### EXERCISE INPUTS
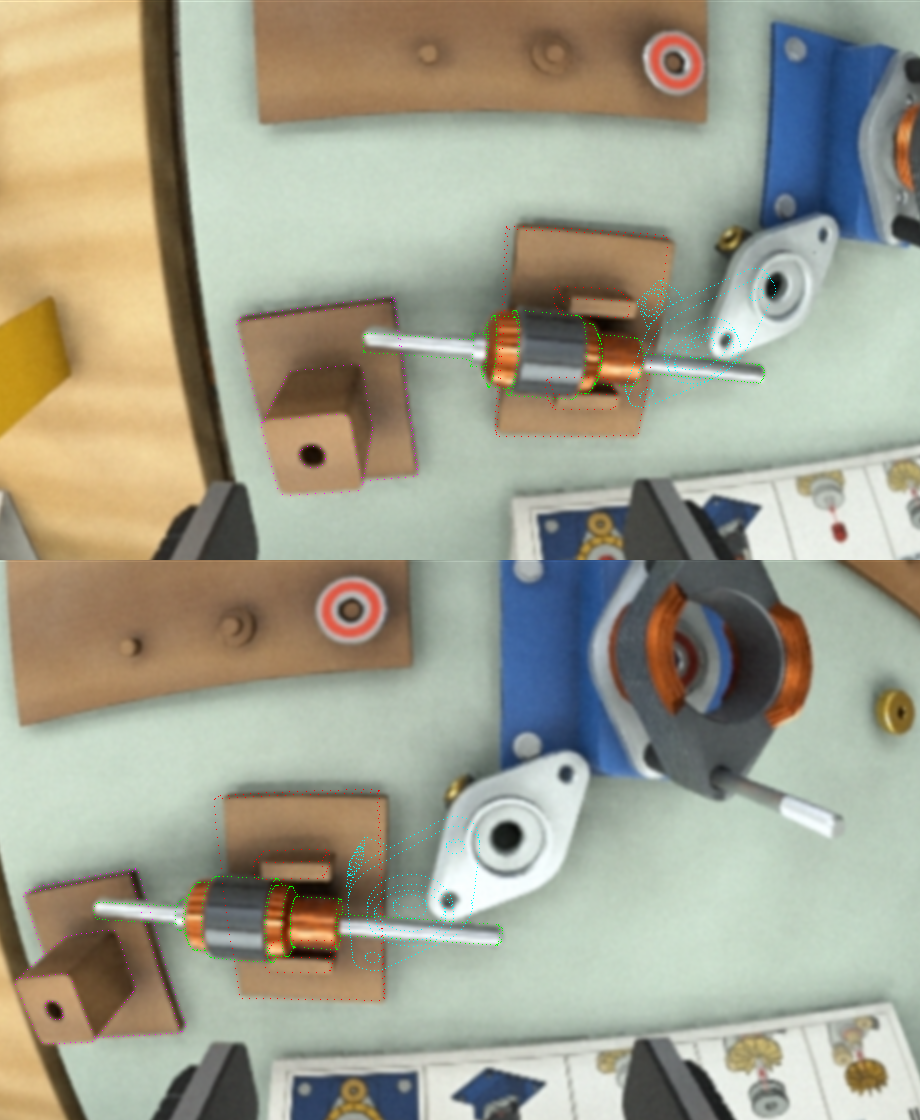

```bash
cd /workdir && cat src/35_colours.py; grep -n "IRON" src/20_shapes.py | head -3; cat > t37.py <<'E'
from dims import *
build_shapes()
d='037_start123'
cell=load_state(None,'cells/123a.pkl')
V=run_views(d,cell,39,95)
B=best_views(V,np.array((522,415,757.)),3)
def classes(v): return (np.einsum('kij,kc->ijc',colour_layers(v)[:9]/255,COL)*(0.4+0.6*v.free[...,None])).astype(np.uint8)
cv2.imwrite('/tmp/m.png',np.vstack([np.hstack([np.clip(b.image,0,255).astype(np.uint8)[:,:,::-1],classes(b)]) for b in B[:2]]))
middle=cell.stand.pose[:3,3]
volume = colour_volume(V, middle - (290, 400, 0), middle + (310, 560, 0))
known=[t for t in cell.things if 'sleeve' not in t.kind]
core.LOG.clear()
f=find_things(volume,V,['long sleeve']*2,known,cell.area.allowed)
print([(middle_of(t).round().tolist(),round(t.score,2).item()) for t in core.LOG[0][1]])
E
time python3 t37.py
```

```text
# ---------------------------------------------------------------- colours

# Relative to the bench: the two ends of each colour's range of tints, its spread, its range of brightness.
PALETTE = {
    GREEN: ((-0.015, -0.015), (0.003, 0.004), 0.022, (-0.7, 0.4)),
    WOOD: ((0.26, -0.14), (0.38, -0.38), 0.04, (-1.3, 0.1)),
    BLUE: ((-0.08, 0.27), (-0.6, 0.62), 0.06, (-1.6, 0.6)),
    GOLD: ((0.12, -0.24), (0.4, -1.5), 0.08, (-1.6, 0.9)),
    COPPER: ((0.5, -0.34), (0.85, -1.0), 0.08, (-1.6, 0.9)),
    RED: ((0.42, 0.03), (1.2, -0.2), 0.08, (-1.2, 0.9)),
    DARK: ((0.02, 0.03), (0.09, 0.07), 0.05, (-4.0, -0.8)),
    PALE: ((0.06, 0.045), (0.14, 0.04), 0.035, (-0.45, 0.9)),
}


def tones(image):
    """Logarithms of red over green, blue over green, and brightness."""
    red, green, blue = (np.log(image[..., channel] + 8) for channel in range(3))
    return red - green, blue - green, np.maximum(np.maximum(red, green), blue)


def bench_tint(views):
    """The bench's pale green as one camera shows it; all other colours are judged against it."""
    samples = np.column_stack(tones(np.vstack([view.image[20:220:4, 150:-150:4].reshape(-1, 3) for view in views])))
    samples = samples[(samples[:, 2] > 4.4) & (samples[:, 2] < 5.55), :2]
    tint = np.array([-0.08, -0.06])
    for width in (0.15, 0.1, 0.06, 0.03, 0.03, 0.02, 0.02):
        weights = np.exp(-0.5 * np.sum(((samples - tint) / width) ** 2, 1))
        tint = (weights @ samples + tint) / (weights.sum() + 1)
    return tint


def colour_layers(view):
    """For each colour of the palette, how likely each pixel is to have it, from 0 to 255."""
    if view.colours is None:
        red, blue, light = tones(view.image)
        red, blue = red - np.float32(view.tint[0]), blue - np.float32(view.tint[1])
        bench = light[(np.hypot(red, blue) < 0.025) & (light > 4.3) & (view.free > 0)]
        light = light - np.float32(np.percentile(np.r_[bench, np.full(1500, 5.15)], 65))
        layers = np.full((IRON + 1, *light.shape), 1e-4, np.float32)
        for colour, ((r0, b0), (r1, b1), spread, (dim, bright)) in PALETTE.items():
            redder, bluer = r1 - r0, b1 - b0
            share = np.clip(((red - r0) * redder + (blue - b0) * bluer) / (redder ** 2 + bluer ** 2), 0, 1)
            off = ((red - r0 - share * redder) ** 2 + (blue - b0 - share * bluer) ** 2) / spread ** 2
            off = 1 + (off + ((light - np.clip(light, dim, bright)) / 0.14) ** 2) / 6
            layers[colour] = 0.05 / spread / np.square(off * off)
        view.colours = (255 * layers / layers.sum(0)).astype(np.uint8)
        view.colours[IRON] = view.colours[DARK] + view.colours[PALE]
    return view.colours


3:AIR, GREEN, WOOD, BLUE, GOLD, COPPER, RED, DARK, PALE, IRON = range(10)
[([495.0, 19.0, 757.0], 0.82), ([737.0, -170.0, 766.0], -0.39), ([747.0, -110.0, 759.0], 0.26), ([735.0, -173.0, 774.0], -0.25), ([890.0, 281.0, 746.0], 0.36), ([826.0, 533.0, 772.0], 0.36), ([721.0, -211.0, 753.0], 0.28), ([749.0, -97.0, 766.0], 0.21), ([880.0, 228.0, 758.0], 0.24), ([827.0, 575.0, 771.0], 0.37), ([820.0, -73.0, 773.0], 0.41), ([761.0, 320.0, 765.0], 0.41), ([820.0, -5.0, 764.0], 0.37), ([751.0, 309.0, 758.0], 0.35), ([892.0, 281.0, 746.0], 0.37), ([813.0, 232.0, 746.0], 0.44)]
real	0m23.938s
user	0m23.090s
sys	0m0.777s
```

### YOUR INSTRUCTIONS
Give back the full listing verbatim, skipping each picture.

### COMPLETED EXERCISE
```bash
cd /workdir && cat src/35_colours.py; grep -n "IRON" src/20_shapes.py | head -3; cat > t37.py <<'E'
from dims import *
build_shapes()
d='037_start123'
cell=load_state(None,'cells/123a.pkl')
V=run_views(d,cell,39,95)
B=best_views(V,np.array((522,415,757.)),3)
def classes(v): return (np.einsum('kij,kc->ijc',colour_layers(v)[:9]/255,COL)*(0.4+0.6*v.free[...,None])).astype(np.uint8)
cv2.imwrite('/tmp/m.png',np.vstack([np.hstack([np.clip(b.image,0,255).astype(np.uint8)[:,:,::-1],classes(b)]) for b in B[:2]]))
middle=cell.stand.pose[:3,3]
volume = colour_volume(V, middle - (290, 400, 0), middle + (310, 560, 0))
known=[t for t in cell.things if 'sleeve' not in t.kind]
core.LOG.clear()
f=find_things(volume,V,['long sleeve']*2,known,cell.area.allowed)
print([(middle_of(t).round().tolist(),round(t.score,2).item()) for t in core.LOG[0][1]])
E
time python3 t37.py
```

```text
# ---------------------------------------------------------------- colours

# Relative to the bench: the two ends of each colour's range of tints, its spread, its range of brightness.
PALETTE = {
    GREEN: ((-0.015, -0.015), (0.003, 0.004), 0.022, (-0.7, 0.4)),
    WOOD: ((0.26, -0.14), (0.38, -0.38), 0.04, (-1.3, 0.1)),
    BLUE: ((-0.08, 0.27), (-0.6, 0.62), 0.06, (-1.6, 0.6)),
    GOLD: ((0.12, -0.24), (0.4, -1.5), 0.08, (-1.6, 0.9)),
    COPPER: ((0.5, -0.34), (0.85, -1.0), 0.08, (-1.6, 0.9)),
    RED: ((0.42, 0.03), (1.2, -0.2), 0.08, (-1.2, 0.9)),
    DARK: ((0.02, 0.03), (0.09, 0.07), 0.05, (-4.0, -0.8)),
    PALE: ((0.06, 0.045), (0.14, 0.04), 0.035, (-0.45, 0.9)),
}


def tones(image):
    """Logarithms of red over green, blue over green, and brightness."""
    red, green, blue = (np.log(image[..., channel] + 8) for channel in range(3))
    return red - green, blue - green, np.maximum(np.maximum(red, green), blue)


def bench_tint(views):
    """The bench's pale green as one camera shows it; all other colours are judged against it."""
    samples = np.column_stack(tones(np.vstack([view.image[20:220:4, 150:-150:4].reshape(-1, 3) for view in views])))
    samples = samples[(samples[:, 2] > 4.4) & (samples[:, 2] < 5.55), :2]
    tint = np.array([-0.08, -0.06])
    for width in (0.15, 0.1, 0.06, 0.03, 0.03, 0.02, 0.02):
        weights = np.exp(-0.5 * np.sum(((samples - tint) / width) ** 2, 1))
        tint = (weights @ samples + tint) / (weights.sum() + 1)
    return tint


def colour_layers(view):
    """For each colour of the palette, how likely each pixel is to have it, from 0 to 255."""
    if view.colours is None:
        red, blue, light = tones(view.image)
        red, blue = red - np.float32(view.tint[0]), blue - np.float32(view.tint[1])
        bench = light[(np.hypot(red, blue) < 0.025) & (light > 4.3) & (view.free > 0)]
        light = light - np.float32(np.percentile(np.r_[bench, np.full(1500, 5.15)], 65))
        layers = np.full((IRON + 1, *light.shape), 1e-4, np.float32)
        for colour, ((r0, b0), (r1, b1), spread, (dim, bright)) in PALETTE.items():
            redder, bluer = r1 - r0, b1 - b0
            share = np.clip(((red - r0) * redder + (blue - b0) * bluer) / (redder ** 2 + bluer ** 2), 0, 1)
            off = ((red - r0 - share * redder) ** 2 + (blue - b0 - share * bluer) ** 2) / spread ** 2
            off = 1 + (off + ((light - np.clip(light, dim, bright)) / 0.14) ** 2) / 6
            layers[colour] = 0.05 / spread / np.square(off * off)
        view.colours = (255 * layers / layers.sum(0)).astype(np.uint8)
        view.colours[IRON] = view.colours[DARK] + view.colours[PALE]
    return view.colours


3:AIR, GREEN, WOOD, BLUE, GOLD, COPPER, RED, DARK, PALE, IRON = range(10)
[([495.0, 19.0, 757.0], 0.82), ([737.0, -170.0, 766.0], -0.39), ([747.0, -110.0, 759.0], 0.26), ([735.0, -173.0, 774.0], -0.25), ([890.0, 281.0, 746.0], 0.36), ([826.0, 533.0, 772.0], 0.36), ([721.0, -211.0, 753.0], 0.28), ([749.0, -97.0, 766.0], 0.21), ([880.0, 228.0, 758.0], 0.24), ([827.0, 575.0, 771.0], 0.37), ([820.0, -73.0, 773.0], 0.41), ([761.0, 320.0, 765.0], 0.41), ([820.0, -5.0, 764.0], 0.37), ([751.0, 309.0, 758.0], 0.35), ([892.0, 281.0, 746.0], 0.37), ([813.0, 232.0, 746.0], 0.44)]
real	0m23.938s
user	0m23.090s
sys	0m0.777s
```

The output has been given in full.